Administrative Notes
You've probably noticed that this project appeared to be abandoned for the last few years. We moved to an internal GitLab repository in 2020 while working on some very large updates needed for our production systems. We've finally reached a point where things are stable enough to release again publicly.
Beware that this release comprises several years of changes; the API itself is not even backwards compatible with the previous version. Here in the release notes I am providing an overview of the big changes to watch out for, but there are too many to list comprehensively.
Going forward, I plan to take a hybrid approach to managing and updating this project: most of the day-to-day work will happen internally in GitLab, and I will push changes to GitHub when it makes sense to do so.
The problem I have consistently run into with this project is that I have never fully separated the generic / publicly-useful components from the components that implement very UNT-specific features. Of course the latter have had to take precedence at the expense of the former.
I am not aware of anyone else using this project in production, so I have not been as careful as I would otherwise be to make sure there's a stable migration path (with appropriate deprecations, etc.).
Migration Notes
I highly, highly recommend redeploying from scratch and not attempting to migrate old installations.
If you have custom code built on this, I sincerely and wholeheartedly apologize.
I've moved what was the master
branch for this project (on GitHub) to old-master
and what was the discover
branch to old-discover
. The new default branch is main
.
Overview of Large-Scale Changes
Solr
-
The old Solr version that was bundled in the repository (I think it was version 4.5) has been removed. It's been replaced with the
/solrconf
directory, which contains only the applicable configuration files, schemas, etc. -
The Docker setup now uses the official Solr images.
-
The Solr configuration files have been updated to work with Solr 9.2.
-
Solr cores have been changed.
bibdata
no longer exists. It has been replaced bydiscover-01
anddiscover-02
, the cores that power our Blacklight instance.marc
no longer exists. We never used the MARC record API view in production, and the index was large enough that we decided just to get rid of it.libguides
was never actually used by thecatalog-api
project, and we moved these files so they're managed by a different repository.
-
Added optional support for multi-server Solr architectures. For each Haystack connection, you can now specify a separate
SEARCH
URL andUPDATE
URL. Search/query requests are made againstSEARCH
and update requests are made toUPDATE
. This should support either a legacy / user-managed replication scenario or a SolrCloud-based one. -
Added optional support for specifying how Solr replication happens when a hard "commit" is issued. (I.e., you can issue a manual command to perform replication instead of using polling.)
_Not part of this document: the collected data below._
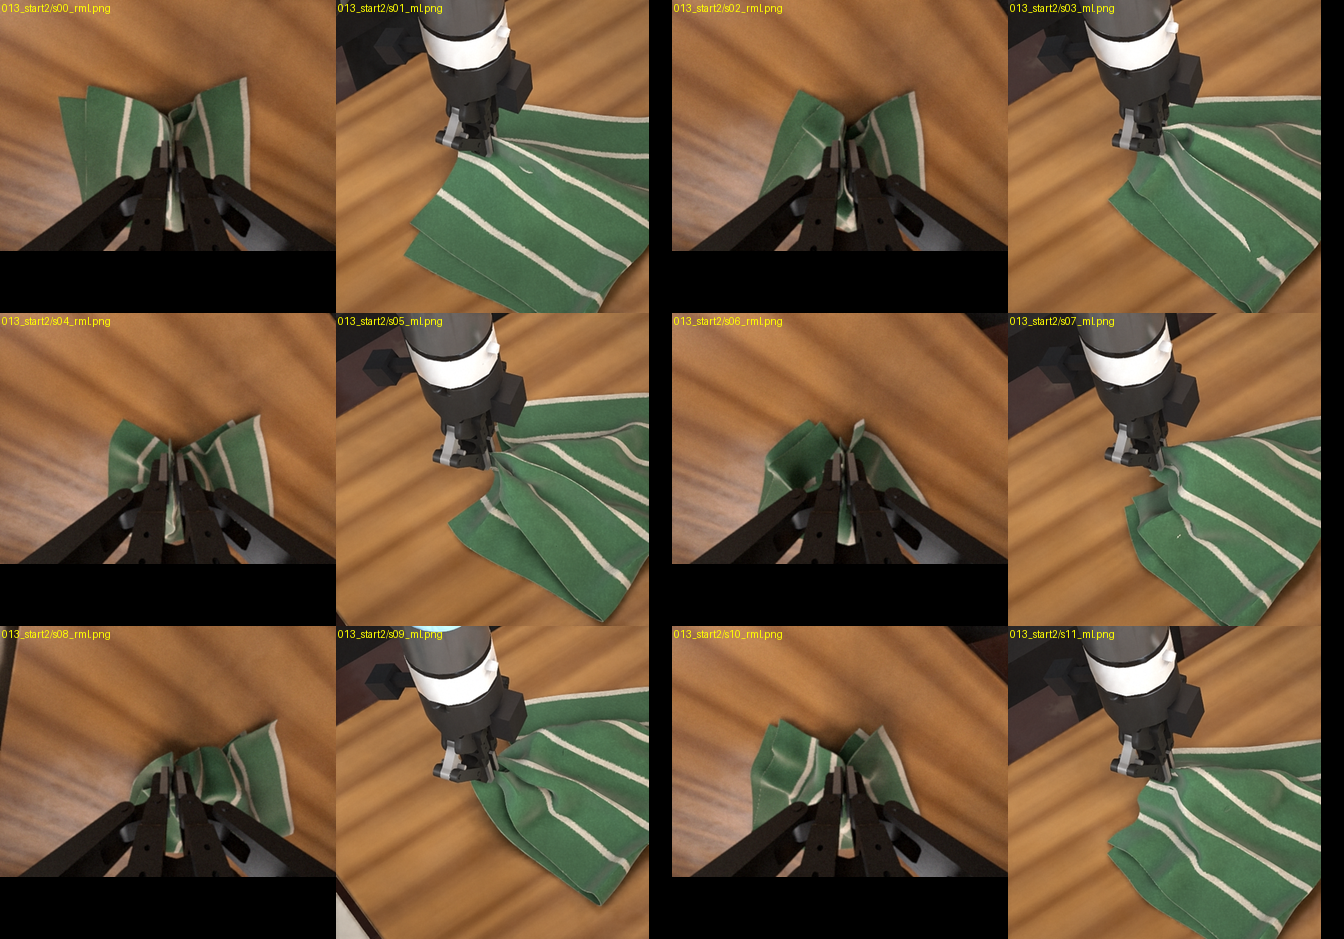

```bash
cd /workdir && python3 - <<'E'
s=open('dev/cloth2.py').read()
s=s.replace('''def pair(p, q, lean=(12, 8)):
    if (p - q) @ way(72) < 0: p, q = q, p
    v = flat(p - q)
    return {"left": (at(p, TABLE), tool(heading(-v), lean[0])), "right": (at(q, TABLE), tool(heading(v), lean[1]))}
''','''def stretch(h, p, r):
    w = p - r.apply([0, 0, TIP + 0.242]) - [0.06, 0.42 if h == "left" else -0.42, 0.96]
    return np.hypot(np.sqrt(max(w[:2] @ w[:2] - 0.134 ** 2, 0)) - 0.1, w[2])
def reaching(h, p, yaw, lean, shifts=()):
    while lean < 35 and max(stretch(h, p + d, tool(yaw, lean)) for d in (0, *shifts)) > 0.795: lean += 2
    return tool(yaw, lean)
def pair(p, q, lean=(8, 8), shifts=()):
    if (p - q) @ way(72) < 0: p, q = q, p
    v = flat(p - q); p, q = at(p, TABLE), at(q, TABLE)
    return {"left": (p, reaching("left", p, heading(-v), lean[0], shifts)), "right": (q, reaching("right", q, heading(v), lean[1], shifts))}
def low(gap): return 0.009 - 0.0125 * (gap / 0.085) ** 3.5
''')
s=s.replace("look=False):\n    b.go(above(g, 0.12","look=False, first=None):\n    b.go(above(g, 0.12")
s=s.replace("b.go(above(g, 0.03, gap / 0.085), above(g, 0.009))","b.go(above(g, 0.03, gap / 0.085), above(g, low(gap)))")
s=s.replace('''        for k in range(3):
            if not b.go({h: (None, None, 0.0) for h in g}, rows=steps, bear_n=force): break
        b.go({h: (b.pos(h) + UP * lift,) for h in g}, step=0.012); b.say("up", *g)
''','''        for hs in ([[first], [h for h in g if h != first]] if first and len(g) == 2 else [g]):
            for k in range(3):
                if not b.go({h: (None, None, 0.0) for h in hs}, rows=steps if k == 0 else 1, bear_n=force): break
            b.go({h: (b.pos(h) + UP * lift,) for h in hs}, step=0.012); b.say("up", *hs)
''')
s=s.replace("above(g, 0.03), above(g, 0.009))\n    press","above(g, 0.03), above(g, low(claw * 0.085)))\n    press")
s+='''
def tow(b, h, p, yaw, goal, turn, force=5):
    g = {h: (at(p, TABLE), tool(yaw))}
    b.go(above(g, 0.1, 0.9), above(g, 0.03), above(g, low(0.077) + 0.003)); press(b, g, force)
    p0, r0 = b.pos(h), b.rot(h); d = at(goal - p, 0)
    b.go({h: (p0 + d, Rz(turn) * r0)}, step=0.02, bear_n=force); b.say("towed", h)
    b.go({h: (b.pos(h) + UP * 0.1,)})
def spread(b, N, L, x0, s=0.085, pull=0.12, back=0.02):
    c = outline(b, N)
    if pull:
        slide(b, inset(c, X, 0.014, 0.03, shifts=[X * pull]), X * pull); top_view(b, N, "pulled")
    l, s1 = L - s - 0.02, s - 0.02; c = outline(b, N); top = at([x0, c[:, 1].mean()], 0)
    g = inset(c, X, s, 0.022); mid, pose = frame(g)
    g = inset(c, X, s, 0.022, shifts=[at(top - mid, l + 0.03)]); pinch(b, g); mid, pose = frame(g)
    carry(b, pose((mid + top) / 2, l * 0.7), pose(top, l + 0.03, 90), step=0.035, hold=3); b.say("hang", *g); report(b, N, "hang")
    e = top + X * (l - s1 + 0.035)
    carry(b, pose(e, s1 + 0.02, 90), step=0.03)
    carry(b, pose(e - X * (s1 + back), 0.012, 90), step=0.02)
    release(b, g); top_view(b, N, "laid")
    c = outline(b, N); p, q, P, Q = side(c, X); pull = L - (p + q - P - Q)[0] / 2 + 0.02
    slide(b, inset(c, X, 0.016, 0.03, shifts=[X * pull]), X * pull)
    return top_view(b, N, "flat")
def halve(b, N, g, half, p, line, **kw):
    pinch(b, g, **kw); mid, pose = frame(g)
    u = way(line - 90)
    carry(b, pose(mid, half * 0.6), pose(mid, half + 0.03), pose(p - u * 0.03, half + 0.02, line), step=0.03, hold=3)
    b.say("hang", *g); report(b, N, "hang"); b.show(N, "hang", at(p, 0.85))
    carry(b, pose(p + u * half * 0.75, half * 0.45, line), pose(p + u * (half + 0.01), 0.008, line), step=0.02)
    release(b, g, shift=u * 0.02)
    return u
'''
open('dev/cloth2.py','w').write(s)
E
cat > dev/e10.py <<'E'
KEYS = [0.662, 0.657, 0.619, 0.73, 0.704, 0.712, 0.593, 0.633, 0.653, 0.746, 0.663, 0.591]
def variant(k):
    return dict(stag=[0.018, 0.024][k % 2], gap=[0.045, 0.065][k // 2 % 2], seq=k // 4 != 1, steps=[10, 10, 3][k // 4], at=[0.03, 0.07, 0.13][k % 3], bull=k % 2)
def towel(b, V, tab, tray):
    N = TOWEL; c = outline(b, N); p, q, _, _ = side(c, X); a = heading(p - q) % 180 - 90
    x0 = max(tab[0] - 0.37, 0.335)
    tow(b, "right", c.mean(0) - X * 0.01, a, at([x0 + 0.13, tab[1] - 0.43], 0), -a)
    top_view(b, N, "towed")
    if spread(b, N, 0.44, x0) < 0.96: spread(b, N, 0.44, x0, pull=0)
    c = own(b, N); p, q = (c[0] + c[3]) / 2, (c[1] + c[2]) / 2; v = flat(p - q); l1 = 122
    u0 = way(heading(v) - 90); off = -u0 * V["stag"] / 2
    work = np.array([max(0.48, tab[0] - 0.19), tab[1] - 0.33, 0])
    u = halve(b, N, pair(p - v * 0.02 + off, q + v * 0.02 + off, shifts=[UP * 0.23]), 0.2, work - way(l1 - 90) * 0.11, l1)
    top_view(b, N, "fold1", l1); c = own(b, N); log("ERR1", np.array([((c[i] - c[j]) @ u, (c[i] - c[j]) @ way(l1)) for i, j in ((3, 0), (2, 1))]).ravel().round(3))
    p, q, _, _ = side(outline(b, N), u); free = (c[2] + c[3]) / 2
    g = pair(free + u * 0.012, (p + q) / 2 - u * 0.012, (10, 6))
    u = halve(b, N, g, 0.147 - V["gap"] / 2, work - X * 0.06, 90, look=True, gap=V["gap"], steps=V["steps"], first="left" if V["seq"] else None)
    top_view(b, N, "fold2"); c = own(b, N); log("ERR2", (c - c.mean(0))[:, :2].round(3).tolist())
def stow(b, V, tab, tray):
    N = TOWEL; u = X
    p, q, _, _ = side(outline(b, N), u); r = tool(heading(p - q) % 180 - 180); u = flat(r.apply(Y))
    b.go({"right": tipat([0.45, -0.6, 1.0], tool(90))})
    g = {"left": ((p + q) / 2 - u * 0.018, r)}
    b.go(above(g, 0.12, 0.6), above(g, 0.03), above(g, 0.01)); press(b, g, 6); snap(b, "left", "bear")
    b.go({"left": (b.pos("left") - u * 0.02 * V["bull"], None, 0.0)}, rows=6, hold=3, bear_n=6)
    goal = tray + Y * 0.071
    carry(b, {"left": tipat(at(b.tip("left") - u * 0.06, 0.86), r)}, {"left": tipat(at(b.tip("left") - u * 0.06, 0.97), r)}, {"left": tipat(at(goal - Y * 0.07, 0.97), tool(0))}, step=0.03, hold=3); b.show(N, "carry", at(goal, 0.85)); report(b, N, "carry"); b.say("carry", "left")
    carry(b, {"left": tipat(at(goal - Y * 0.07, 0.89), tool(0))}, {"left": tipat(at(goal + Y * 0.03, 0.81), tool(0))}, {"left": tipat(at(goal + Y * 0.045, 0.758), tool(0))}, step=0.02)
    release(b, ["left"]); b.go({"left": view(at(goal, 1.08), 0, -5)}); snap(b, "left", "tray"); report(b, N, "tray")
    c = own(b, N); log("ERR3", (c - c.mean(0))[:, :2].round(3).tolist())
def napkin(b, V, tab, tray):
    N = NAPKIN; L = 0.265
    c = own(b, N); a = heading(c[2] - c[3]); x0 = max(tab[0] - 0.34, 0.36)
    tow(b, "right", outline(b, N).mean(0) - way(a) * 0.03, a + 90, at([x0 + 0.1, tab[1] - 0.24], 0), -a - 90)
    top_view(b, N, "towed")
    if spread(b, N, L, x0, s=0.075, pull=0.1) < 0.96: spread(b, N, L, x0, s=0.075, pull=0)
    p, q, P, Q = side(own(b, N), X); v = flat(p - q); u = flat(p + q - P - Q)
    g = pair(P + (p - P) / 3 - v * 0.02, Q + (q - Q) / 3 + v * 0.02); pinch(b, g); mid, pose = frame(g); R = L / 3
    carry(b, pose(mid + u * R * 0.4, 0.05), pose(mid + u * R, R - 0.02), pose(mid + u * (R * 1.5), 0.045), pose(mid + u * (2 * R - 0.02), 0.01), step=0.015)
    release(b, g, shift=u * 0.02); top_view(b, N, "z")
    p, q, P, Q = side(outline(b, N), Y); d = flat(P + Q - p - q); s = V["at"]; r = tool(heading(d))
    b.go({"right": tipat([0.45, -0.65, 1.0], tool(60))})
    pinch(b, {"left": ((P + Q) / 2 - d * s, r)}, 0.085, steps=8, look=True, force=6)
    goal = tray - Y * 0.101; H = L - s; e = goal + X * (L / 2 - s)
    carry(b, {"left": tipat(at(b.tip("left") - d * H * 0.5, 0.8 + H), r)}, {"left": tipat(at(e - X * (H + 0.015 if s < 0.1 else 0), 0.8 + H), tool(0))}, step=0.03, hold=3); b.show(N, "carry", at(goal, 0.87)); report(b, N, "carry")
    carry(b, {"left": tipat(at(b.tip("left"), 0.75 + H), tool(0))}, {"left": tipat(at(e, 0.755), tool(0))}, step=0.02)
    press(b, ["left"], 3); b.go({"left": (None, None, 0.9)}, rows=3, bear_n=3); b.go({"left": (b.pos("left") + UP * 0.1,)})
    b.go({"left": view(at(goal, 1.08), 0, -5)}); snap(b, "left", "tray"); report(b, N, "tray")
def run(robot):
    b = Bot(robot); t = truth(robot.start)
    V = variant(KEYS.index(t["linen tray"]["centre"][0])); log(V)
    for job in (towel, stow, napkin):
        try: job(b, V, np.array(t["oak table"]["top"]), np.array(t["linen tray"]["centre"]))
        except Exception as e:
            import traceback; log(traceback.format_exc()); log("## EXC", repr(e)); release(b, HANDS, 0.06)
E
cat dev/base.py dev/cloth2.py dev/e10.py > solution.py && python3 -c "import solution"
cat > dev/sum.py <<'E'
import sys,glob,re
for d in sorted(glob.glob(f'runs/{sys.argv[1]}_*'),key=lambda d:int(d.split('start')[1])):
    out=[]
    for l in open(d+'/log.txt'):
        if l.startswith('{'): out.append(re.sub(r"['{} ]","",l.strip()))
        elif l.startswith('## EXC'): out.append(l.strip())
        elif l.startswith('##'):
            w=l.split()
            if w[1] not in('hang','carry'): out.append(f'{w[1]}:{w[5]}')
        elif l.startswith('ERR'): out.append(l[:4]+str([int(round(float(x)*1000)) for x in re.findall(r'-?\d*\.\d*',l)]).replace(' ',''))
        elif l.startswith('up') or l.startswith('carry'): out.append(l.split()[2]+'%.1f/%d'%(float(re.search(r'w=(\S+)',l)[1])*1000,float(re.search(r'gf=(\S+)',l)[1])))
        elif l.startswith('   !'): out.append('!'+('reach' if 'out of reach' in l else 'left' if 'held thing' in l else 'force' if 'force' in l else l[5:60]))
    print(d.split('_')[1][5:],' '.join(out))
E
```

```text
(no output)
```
Django and Python Dependencies
-
The target Django version is 3.2.
-
The target Python version is 3.10.
-
All other dependencies are as up-to-date as possible, except pymarc, which is pinned to the 4.x line for now (due to breaking changes in v5).
The API
-
The
marc
API resource has been removed because we never used it. -
The
bib
API resource is completely different — we've reimplemented all fields to utilize a different Solr schema, the one that our Blacklight instance uses (discover-01
anddiscover-02
). -
The
id
field forbib
s,item
s, andersource
s is now the III record number (minus the check digit), not the internal Sierra database ID.
Export Processes
-
All of the old SolrMarc-based processes have been removed, and SolrMarc has been removed as a dependency.
-
All-new Python-based MARC-translation processes have been added. These were developed specifically for building data for our Blacklight app. These are in
export.sierramarc
andexport.marcparse
.
Redis
-
I highly recommend that people upgrade the version of Redis being used to the latest.
-
Added support for supplying Redis passwords via protected Env variables, using the legacy single-password method for the 'default' user. The Celery and Appdata Redis instances can have separate passwords.
-
Lots of optimization and changes to the
utils.redisobjs
Redis interface.
New / Changed Settings
There are several new or updated settings. See the README and/or the env template file (in /django/sierra/sierra/settings/.env.template) for details.